Japan Pizza Culture
22 January 2020
Matt Goulding in “Slice of Tokyo: How Japan Became a Pizza Hotspot”:
After passing my final exam before a panel of Naples’ old guard of pizzamakers, I asked the judges who else, besides the Italians, were making good pizzas. Most just smirked and ignored the question, as if it had no reasonable answer. But one of the older gentlemen waited until the conversation moved on before waving me in close:
“Don’t tell anyone I told you this, but the Japanese are making better pizzas than we are.”
I had, indeed, a wonderful Margherita at Seirinkan while I was in Tokyo three years ago.
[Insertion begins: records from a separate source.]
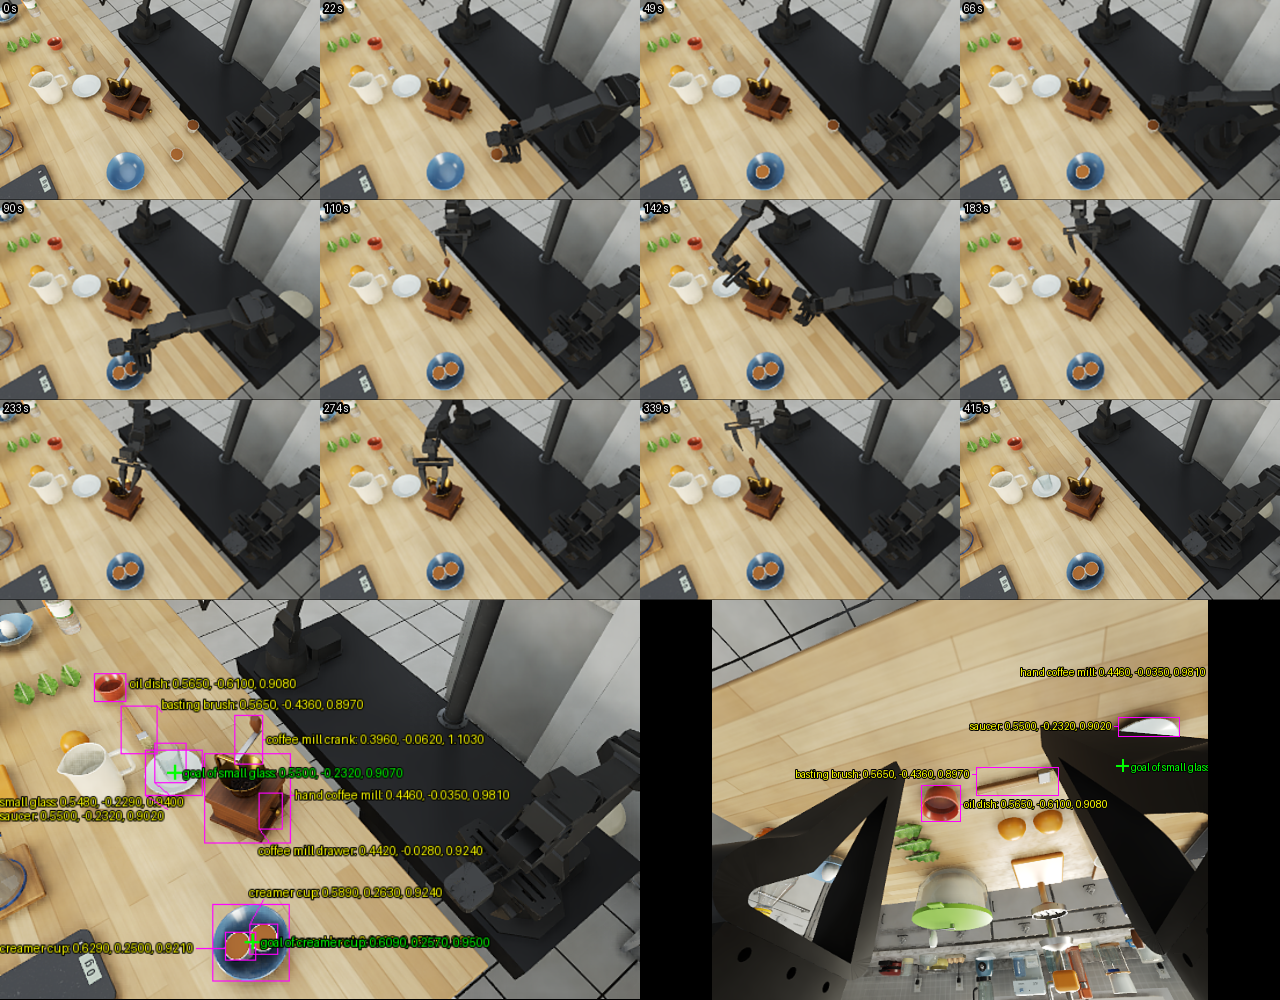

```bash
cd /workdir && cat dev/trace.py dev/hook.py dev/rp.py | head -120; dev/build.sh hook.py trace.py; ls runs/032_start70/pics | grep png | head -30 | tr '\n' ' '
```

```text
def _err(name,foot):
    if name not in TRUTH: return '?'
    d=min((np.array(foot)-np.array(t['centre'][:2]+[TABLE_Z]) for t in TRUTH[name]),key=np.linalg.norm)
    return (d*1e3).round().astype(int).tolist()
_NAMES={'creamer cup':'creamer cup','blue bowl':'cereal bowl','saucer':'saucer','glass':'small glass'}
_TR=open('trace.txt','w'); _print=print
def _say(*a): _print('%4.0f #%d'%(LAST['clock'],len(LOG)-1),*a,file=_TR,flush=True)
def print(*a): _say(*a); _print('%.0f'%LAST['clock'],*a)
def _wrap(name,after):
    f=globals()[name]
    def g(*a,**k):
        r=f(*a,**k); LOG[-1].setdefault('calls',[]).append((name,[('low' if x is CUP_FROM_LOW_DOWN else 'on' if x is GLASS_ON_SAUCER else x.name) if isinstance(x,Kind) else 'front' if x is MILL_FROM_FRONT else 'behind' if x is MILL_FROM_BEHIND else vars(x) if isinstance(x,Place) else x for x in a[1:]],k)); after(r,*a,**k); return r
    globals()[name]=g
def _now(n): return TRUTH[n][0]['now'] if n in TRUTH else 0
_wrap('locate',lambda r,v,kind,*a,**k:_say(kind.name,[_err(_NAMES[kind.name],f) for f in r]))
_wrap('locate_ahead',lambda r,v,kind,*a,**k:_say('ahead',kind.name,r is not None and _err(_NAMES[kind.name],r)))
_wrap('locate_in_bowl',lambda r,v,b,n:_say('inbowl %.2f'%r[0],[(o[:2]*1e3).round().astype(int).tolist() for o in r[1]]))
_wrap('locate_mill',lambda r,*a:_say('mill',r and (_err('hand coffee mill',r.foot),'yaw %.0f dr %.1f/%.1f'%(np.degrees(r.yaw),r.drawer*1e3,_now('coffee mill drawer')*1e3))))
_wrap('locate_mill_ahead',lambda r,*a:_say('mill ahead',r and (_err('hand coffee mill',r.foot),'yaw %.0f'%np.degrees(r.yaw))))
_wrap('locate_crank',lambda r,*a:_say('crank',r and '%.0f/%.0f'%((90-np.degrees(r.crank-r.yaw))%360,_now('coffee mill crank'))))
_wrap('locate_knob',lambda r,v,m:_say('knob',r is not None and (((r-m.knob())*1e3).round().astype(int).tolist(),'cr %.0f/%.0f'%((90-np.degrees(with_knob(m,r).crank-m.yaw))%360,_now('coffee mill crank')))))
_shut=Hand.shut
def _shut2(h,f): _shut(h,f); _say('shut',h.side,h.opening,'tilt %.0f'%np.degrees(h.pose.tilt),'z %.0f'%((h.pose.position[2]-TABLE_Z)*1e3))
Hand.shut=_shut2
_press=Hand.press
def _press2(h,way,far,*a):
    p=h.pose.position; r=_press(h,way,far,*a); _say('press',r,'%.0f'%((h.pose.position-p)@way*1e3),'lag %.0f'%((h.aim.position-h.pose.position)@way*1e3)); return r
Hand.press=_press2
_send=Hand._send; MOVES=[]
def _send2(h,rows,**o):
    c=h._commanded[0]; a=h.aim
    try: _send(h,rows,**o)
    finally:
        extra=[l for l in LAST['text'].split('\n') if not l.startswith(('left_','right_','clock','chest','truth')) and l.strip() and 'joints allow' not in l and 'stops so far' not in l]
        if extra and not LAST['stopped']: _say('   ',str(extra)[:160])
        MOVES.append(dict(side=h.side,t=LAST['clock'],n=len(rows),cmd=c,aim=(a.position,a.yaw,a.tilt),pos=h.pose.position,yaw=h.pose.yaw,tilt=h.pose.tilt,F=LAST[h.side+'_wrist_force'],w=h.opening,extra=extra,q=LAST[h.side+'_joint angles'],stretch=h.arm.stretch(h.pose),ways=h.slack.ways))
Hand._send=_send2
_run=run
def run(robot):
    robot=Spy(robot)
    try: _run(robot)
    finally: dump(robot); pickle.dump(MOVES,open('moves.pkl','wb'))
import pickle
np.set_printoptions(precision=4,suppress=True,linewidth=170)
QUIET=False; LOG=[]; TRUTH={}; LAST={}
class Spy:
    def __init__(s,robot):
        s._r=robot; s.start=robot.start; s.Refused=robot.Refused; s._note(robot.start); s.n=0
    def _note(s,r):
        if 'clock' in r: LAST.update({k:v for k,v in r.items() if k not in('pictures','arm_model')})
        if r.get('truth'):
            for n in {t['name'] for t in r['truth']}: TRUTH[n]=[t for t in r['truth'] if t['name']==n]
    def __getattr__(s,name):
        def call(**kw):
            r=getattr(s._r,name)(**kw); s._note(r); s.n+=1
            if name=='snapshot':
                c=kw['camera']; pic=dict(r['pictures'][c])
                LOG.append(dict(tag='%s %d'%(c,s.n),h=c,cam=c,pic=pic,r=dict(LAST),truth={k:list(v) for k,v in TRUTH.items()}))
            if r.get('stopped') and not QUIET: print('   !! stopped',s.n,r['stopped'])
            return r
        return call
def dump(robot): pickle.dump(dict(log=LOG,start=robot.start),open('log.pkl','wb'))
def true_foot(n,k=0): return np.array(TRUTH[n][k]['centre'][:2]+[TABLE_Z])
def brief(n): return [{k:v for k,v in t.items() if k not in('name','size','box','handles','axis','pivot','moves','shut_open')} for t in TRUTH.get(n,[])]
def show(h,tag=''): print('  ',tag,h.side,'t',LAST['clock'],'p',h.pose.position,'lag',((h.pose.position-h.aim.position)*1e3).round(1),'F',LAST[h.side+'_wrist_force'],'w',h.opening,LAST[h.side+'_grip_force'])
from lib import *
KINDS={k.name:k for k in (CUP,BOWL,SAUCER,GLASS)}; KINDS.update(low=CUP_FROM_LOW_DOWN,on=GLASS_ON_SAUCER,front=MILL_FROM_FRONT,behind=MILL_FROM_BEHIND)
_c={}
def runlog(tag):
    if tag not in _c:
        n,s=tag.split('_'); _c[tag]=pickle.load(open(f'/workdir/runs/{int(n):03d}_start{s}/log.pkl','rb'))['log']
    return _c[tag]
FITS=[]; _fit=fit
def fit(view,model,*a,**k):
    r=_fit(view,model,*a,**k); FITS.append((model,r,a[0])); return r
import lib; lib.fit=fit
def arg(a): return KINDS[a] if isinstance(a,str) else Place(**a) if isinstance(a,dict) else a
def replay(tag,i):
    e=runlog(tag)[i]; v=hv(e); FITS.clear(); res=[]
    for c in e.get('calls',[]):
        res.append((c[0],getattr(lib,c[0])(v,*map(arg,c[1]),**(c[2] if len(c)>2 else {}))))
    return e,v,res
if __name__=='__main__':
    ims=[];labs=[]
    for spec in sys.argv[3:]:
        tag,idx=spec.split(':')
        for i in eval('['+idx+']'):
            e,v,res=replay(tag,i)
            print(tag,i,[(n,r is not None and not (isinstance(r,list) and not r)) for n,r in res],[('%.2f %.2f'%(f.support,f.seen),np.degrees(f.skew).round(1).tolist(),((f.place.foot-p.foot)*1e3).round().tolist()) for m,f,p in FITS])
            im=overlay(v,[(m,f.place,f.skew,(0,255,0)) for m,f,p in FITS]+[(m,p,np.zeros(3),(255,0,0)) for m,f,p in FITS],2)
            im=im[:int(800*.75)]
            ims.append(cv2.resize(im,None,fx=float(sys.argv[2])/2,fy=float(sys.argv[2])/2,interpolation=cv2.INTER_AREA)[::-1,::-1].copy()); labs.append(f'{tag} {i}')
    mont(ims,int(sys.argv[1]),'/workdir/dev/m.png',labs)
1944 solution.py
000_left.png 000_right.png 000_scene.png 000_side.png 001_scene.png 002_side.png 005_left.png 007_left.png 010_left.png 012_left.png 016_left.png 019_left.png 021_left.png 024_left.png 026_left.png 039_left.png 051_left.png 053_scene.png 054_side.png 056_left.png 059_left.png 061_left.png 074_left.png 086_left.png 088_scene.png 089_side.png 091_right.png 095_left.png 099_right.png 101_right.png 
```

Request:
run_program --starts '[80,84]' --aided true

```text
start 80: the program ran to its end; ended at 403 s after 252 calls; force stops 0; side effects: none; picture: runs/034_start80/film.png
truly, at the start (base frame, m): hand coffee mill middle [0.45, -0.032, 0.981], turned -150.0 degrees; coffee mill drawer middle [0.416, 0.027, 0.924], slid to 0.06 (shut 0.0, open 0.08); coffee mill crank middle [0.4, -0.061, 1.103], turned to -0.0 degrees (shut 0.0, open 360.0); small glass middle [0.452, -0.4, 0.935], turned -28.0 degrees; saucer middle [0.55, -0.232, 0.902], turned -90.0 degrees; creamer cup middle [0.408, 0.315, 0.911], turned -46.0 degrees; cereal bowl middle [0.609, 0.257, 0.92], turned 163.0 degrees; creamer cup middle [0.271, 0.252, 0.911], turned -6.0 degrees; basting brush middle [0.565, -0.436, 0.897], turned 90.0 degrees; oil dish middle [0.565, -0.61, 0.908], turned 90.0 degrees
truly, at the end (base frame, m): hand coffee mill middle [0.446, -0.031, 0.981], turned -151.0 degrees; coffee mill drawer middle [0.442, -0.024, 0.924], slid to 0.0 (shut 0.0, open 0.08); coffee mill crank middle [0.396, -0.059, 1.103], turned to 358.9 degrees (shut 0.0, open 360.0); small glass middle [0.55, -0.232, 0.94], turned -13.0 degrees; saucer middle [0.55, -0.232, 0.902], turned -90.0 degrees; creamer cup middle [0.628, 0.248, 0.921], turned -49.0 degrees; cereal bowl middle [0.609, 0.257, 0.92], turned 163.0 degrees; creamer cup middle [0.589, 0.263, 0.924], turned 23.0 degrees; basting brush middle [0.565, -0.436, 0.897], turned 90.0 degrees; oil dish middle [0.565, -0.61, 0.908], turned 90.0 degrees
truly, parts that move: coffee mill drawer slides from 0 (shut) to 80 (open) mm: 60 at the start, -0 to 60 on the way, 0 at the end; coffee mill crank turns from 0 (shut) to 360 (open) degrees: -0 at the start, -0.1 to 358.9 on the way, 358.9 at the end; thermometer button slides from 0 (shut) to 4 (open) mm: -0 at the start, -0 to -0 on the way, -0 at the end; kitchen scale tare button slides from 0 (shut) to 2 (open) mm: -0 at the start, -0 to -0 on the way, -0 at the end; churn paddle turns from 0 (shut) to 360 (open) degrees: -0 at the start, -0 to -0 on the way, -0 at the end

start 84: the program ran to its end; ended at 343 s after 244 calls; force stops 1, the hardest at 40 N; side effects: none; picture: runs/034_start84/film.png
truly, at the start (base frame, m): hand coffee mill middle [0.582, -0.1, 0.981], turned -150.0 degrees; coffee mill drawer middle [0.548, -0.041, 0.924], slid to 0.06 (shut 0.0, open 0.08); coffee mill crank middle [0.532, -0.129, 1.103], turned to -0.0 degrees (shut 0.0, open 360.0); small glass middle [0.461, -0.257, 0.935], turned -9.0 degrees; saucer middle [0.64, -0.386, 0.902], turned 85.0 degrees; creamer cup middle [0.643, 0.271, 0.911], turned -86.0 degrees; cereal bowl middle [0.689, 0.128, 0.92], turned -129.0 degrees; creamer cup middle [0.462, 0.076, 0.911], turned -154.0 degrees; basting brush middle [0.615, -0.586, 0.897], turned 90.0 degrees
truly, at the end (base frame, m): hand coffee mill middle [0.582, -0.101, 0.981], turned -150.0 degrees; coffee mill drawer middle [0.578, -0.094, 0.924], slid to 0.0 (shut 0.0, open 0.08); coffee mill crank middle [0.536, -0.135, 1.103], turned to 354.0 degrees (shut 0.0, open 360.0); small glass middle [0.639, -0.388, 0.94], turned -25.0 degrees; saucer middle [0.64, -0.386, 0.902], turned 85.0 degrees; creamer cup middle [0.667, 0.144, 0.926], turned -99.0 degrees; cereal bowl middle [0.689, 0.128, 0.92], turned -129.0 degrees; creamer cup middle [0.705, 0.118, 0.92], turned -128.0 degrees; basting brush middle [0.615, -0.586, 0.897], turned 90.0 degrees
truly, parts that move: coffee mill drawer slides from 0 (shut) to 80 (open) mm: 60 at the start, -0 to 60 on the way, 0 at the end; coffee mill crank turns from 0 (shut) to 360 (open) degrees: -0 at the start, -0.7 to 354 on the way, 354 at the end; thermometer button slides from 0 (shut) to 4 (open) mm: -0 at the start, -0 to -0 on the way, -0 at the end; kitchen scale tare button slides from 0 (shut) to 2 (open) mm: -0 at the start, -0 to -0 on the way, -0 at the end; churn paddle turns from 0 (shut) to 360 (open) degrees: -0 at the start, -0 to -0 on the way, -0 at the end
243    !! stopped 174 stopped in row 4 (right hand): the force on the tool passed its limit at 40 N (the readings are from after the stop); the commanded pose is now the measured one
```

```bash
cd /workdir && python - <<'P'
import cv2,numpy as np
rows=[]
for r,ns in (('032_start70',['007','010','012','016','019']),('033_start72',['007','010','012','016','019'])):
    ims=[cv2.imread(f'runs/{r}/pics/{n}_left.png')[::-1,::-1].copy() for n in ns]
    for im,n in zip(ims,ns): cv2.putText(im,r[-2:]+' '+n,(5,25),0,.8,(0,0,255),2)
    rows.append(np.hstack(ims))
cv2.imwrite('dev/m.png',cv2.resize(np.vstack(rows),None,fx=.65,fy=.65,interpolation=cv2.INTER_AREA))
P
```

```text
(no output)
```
Related, from one of my favorite essays by Craig Mod on the same subject, “Tokyo Neapolitan: The New Wave of Japanese Pizza”:
“Pizza shops are not quite like bakeries, not quite like restaurants — everything comes together in a single moment; 60 seconds determine the success or failure of a meal.”
[…]
It turns out the decision to pre-cut a pizza comes with its own philosophical underpinnings
Inoue believes that because a pizza is not perfectly symmetrical in terms of ingredient distribution, each slice is inevitably a little different; there's no way to cut a pizza in a way that perfectly captures its entire essence in a single slice. His ideal is for one person to eat an entire pie on their own, ensuring they experience the full spectrum of flavors.
And also slightly related, a more recent one by the same Craig Mod: “I Walked 600 Miles Across Japan for Pizza Toast”.